Top Stories

BlackRock's ETF might suffer significant losses as emerging markets decline

 BlackRock's ETF might suffer significant losses as emerging markets decline


Exchange-traded funds that invest in emerging-market stocks are changing, and the fund from BlackRock Inc. that helped introduce passive investing to the asset class two decades ago is the biggest loser.


The iShares MSCI Emerging Markets ETF has seen investor withdrawals totaling $4.6 billion since July, with $1 billion, or 6% of its assets, leaving in just the last five days. The fund's assets have decreased to the least since March 2020 due to a combination of a selloff in equities prices during this time. Compared to $53 billion ten years ago, the fund is currently $17.7 billion.


According to ETF observers, investors are moving away from broad-brush emerging-market funds that replicate benchmark indices in favor of specialized exposure to certain nations, industries, and investment philosophies. Due to its status as the asset class's virtual flagship since 2003 and its history of being the first to be sold off when risk sentiment declines, the BlackRock fund, commonly referred to as EEM, has fallen victim to this trend.




Ben Johnson, head of client solutions at Morningstar Inc., stated that traders view EEM as an easy button for broad emerging-market exposure. EEM is just that large red button on your trading desk that indicates whether you wish to place or remove a wager.


Because of its emphasis on large, benchmark-listed corporations at a time when some of the finest investing opportunities came from smaller, fresher companies in an expanding emerging-market universe, fund managers and analysts claim that EEM's outflows have been intensifying since 2018. EEM has been reduced to the purview of traders and hot money while long-term investors have moved to funds that also provide small-cap prospects, such BlackRock's own iShares Core MSCI EM ETF.


Contrasting with its primary competitors, which have scarcely had withdrawals throughout this year's selloff, the fund has suffered capital losses. IEMG, another name for BlackRock's core EM fund, has received net inflows totaling around $3.7 billion so far this year. Only one day of withdrawals occurred in 2023 for the $70 billion Vanguard FTSE EM ETF, or VWO, and inflows have already started to resume.

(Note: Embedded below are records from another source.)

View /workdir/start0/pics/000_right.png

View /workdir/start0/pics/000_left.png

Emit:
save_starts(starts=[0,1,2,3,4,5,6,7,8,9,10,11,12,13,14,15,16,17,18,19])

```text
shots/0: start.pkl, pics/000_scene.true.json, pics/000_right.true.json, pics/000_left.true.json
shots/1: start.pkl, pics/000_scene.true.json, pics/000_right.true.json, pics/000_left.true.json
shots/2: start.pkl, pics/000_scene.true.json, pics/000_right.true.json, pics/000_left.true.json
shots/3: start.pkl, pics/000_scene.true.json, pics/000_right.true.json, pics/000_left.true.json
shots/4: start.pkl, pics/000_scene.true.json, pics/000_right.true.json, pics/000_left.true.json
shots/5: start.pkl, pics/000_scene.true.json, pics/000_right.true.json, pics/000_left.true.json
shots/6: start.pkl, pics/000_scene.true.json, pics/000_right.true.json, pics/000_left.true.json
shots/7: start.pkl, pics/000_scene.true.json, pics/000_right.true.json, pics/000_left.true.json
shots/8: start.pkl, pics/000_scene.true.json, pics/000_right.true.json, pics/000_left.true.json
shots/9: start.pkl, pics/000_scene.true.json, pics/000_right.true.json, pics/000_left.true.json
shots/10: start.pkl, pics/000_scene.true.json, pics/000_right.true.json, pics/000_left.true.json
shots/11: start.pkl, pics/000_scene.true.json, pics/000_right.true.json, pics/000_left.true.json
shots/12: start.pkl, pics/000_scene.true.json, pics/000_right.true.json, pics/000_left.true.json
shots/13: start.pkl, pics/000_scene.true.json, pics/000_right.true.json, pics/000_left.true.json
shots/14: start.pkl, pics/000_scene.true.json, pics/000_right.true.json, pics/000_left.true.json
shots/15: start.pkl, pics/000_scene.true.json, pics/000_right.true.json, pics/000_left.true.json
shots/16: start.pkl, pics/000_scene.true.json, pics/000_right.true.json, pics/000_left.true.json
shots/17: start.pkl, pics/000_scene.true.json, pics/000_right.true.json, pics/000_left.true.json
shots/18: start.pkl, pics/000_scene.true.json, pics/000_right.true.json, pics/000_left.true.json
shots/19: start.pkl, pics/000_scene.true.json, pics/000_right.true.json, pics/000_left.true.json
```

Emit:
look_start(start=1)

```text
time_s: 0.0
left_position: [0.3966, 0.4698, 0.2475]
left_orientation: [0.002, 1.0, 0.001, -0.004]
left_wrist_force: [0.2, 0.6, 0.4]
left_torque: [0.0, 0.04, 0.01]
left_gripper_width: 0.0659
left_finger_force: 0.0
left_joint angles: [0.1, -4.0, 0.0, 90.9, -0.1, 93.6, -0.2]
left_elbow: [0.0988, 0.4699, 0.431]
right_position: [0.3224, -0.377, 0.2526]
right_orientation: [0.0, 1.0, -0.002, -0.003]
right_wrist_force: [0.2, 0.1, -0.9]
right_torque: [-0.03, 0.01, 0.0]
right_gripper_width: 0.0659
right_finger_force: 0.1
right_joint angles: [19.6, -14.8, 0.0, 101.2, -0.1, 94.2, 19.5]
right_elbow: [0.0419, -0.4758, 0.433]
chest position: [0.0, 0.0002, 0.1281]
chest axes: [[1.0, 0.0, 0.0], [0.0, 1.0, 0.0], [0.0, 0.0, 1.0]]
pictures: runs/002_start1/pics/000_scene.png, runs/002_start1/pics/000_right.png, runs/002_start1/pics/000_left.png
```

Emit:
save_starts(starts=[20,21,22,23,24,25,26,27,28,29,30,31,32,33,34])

However, certain carefully chosen country-specific ETFs where investors see promise for economic growth are already seeing a revival of inflows, despite a third quarter of falling emerging-market stocks. Brazil and India are two instances.


China Effect

ETFs having significant exposure to China have been hampered by a $1 trillion stock market decline in the country, which was driven by technology firms. Up to 27% of EEM's assets are invested in Chinese companies, which may cause investors who aren't optimistic about the second-largest economy in the world to stop investing. Inflows of $677 million have been made to BlackRock's fund that invests in emerging markets outside of China over the last two months.


BlackRock responded to inquiries through email with, "iShares has more than 1,300 ETFs to serve the broadest spectrum of clients - asset owners, asset managers, wealth, and individual investors. EEM is one of the most liquid emerging markets exchange-traded funds in the world, allowing investors to quickly access and voice their opinions on this market sector. 


This year, smaller-capitalization companies have outperformed large-capitalization stocks, continuing a pattern that began in March 2020. Since then, tiny caps have given investors in emerging markets a return of 111% as opposed to 24% for their larger counterparts.


Since the end of July, emerging-market stocks have been declining due to rising US yields and China's economic troubles, but the EEM ETF has its own peculiar characteristics that have made the pain worse, such as the expense of owning it.


The expense ratio of the fund is 0.69%, which is much higher than that of IEMG and VWO. Investors might be growing more cost-conscious as markets in emerging countries underperform those in the US.


Since July, emerging-market stocks have lost $1.66 trillion in market value, and a third consecutive annual loss is imminent. The week ended September 29 saw $612.4 million leave US-listed emerging-market ETFs.